The commission found claimant's aggravated manic depression became reasonably apparent and discoverable when medical personnel diagnosed her in 1997. See Mann v. Supreme Exp., 851 S.W.2d 690, 692 (Mo.App.1993); Thomas v. Becker Metals Corp., 805 S.W.2d 271, 273 (Mo. App.1991); Sellers v. TWA, 752 S.W.2d 413, 415 (Mo.App.1988). The earliest this would have occurred was May 28, 1997, the first date attributed to the preparation of the medical report so advising claimant.
"A claim against the second injury fund shall be filed within two years after the date of the injury or within one year after a claim is filed against an employer or insurer ..., whichever is later." § 287.430, RSMo 2000. Claimant's request to amend her claim was at the beginning of the hearing before the administrative law judge, March 11, 1999, within two years of May 28, 1997, the date the statute of limitations began to run. This court finds no error in the commission's findings permitting claimant to amend her claims against the fund. Point II is denied.
Point III is based on the premise that Point I would be granted. It asserts the commission erred in finding claimant was permanently and totally disabled by reason of a combination of prior and last injuries; that any disability was attributable solely to the last injury. The argument directed to Point III explains, "Since Claimant's upper extremities problems are *686 only one injury, not three separate injuries (See Point 1), Claimant's permanent total disability is caused by the last injury alone, and therefore the Second Injury Fund has no liability."
The fund did not prevail on Point I in which it contended claimant's disability resulted from one injury rather than three. Point III is, therefore, moot. The award is affirmed.
SHRUM and MONTGOMERY, JJ., concur.
NOTES
[1] The statement of § 287.495.1 relative to appellate review is unchanged in RSMo 2000, the current revision of Missouri's statutes.
[2] The administrative law judge permitted the evidence stating that if she later decided the evidence should not have been admitted, she would not consider it and so state in her award. In the administrative law judge's award she refused to allow the amendment stating that if the amendment were permitted, the fund "would be unfairly prejudiced" because it had not had sufficient time to prepare a defense.

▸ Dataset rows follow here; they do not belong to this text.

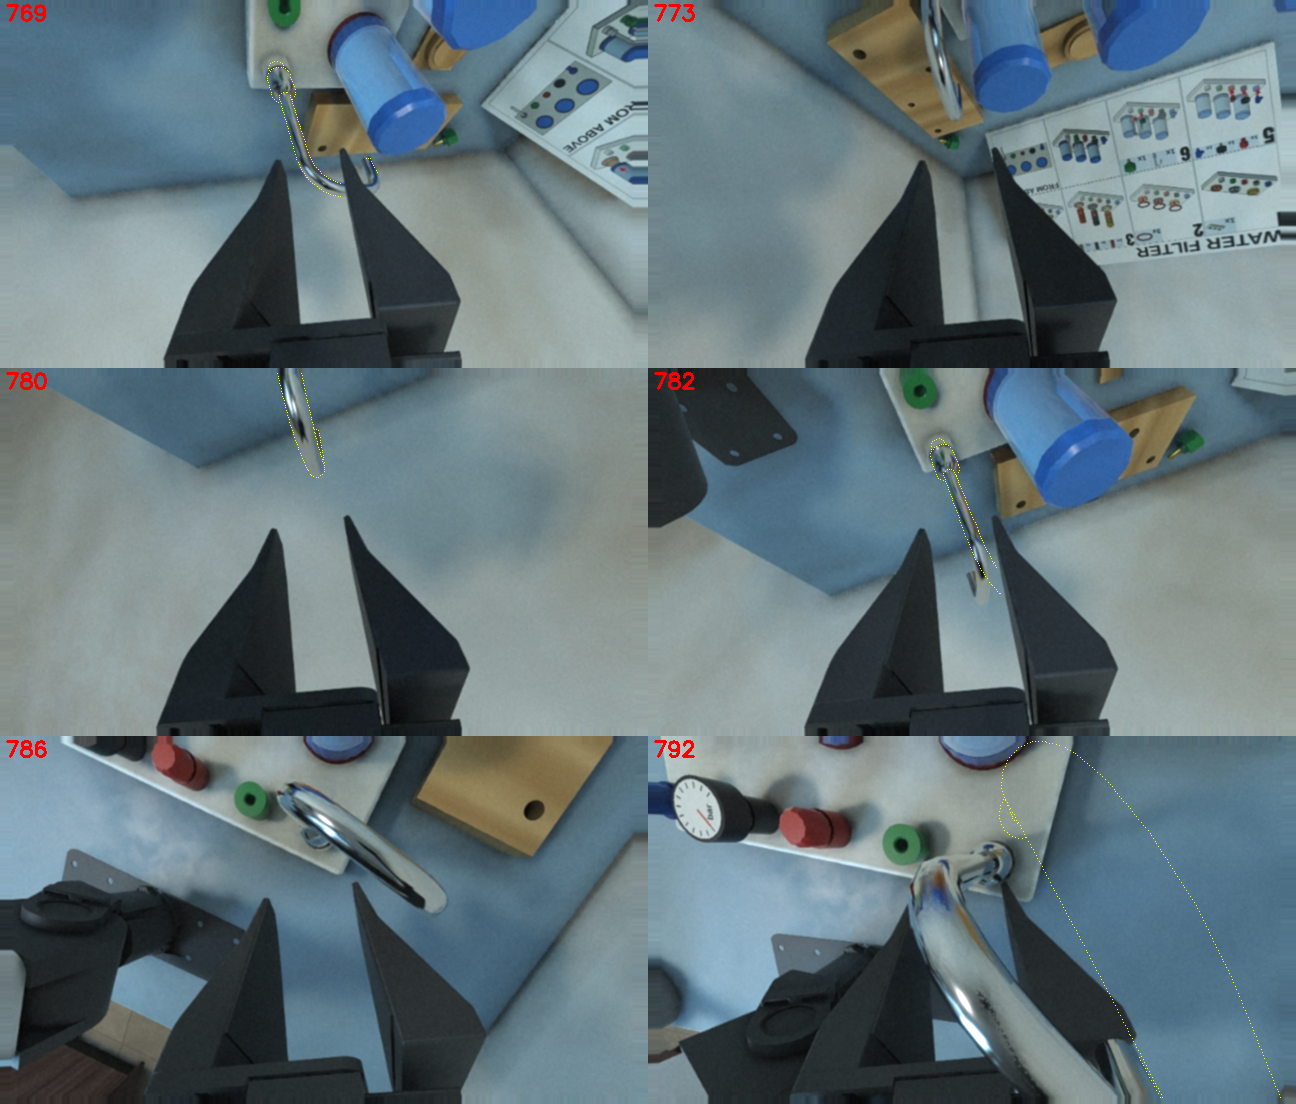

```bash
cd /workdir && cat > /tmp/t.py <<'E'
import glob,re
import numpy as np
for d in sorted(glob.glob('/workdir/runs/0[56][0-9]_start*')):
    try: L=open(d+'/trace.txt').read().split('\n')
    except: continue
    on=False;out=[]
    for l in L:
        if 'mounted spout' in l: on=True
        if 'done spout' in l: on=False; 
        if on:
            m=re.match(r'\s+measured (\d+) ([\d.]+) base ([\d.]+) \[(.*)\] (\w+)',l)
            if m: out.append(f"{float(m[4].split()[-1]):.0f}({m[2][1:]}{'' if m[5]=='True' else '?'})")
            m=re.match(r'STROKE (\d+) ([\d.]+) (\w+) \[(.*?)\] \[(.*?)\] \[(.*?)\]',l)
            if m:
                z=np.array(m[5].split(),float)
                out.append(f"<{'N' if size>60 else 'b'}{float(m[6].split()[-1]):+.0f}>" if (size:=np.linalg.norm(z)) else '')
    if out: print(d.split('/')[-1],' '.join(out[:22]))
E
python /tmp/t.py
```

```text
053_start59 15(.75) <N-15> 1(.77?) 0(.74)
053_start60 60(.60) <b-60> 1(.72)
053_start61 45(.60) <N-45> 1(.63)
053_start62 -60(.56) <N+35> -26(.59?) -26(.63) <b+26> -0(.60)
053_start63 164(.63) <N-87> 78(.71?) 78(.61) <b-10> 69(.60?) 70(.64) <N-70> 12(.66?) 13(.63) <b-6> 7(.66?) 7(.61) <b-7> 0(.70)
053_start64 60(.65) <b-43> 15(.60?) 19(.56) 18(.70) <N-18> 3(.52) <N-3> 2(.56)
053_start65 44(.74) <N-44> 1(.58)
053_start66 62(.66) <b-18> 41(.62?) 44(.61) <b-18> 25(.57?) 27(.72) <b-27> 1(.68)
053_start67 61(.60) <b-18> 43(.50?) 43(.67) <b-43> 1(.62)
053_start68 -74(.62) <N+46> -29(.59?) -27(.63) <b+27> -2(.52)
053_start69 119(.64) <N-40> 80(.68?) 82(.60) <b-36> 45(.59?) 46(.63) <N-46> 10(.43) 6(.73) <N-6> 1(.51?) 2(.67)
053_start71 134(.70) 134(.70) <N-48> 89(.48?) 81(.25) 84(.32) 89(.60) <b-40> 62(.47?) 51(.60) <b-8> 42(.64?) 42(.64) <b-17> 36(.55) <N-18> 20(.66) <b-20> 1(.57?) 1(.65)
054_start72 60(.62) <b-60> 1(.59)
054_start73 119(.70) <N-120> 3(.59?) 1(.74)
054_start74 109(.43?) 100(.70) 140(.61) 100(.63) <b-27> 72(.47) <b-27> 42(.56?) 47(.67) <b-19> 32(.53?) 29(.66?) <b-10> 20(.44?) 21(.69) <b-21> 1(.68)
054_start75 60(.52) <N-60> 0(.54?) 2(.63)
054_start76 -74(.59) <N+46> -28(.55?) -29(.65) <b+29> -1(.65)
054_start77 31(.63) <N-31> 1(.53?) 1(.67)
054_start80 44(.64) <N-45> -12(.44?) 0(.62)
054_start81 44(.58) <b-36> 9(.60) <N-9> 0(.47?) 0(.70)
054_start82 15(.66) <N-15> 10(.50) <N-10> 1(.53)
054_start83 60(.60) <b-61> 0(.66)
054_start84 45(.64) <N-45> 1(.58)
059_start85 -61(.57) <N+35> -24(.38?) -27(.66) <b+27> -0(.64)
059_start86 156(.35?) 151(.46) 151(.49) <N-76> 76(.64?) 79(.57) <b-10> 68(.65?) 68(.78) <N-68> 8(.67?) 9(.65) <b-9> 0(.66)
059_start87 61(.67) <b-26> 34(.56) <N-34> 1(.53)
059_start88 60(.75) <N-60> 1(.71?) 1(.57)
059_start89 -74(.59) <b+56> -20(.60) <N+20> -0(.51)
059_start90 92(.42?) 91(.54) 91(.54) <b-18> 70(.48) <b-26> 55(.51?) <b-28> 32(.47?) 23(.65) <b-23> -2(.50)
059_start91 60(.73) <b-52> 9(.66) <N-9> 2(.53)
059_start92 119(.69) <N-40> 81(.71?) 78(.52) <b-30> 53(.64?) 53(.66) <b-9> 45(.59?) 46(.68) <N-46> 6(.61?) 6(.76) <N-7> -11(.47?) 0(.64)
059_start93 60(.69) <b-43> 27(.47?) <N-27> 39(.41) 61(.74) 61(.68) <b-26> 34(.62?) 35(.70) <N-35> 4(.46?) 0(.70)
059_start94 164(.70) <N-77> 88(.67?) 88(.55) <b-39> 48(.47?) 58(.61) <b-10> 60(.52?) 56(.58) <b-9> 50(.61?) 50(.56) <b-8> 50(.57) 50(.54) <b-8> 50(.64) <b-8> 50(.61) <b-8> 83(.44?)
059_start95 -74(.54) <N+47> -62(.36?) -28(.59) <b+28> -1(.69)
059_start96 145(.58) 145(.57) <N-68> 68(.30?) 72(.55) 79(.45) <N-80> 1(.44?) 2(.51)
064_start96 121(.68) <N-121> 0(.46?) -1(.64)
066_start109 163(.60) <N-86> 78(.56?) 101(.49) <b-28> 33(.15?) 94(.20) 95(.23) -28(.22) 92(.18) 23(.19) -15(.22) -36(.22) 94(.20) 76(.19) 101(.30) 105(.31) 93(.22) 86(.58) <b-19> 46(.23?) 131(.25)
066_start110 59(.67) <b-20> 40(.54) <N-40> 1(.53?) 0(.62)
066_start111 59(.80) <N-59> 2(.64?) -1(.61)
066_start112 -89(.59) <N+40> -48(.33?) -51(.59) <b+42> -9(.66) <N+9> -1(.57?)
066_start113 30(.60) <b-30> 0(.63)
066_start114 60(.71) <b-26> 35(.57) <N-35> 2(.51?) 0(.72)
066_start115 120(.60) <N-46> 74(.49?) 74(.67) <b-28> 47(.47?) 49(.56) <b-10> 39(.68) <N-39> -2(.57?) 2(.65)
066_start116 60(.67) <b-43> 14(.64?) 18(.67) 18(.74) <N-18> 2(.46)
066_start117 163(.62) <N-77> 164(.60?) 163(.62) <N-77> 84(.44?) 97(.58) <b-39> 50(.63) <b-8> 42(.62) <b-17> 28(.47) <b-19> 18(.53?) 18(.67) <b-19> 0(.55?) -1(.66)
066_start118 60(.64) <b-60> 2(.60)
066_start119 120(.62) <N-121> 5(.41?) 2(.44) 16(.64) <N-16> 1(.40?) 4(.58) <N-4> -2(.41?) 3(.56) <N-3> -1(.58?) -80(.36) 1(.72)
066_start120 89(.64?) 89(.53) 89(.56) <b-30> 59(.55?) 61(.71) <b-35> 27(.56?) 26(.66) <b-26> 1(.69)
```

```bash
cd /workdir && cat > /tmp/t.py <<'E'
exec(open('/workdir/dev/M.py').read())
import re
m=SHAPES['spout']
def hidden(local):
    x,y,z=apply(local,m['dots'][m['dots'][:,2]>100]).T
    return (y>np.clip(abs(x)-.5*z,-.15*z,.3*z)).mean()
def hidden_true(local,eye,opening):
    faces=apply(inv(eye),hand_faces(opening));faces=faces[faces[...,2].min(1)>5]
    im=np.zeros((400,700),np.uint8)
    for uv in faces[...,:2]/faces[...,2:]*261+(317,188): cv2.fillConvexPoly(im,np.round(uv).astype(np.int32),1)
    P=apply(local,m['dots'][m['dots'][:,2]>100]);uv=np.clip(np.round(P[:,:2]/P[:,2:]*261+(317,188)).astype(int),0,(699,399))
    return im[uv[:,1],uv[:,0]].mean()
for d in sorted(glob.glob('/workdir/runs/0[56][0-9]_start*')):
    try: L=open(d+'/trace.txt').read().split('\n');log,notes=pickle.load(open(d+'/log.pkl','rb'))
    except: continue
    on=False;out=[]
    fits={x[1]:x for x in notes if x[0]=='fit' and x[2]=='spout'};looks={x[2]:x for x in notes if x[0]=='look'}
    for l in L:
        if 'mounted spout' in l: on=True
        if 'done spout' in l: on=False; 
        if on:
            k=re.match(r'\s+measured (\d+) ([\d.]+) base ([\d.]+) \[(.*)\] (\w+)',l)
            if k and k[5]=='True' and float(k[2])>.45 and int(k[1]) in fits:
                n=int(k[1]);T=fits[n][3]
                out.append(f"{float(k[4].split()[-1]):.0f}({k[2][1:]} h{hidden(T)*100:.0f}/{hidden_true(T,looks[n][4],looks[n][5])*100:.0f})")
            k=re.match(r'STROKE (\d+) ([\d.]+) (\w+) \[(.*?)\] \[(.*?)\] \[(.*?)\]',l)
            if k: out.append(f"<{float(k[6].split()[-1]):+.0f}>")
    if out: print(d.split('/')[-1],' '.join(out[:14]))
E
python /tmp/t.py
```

The commission reversed that finding and permitted the amendment.
[3] The applicable statute of limitation at the time claimant filed her first claim was § 287.430, RSMo Cum.Supp.1993. The applicable statute when her last two claims were filed was § 287.430, RSMo 1994. The text of those statutes regarding filing of claims against the second injury fund is the same as the text in the current statutory revision, RSMo 2000, quoted, infra.
[4] See n. 2, supra.
[5] The administrative law judge found the claim of aggravation of the pre-existing mental illness was more like an occupational disease claim than an accident claim; that, therefore, the statute of limitations in occupational disease cases was applicable. The commission adopted the finding.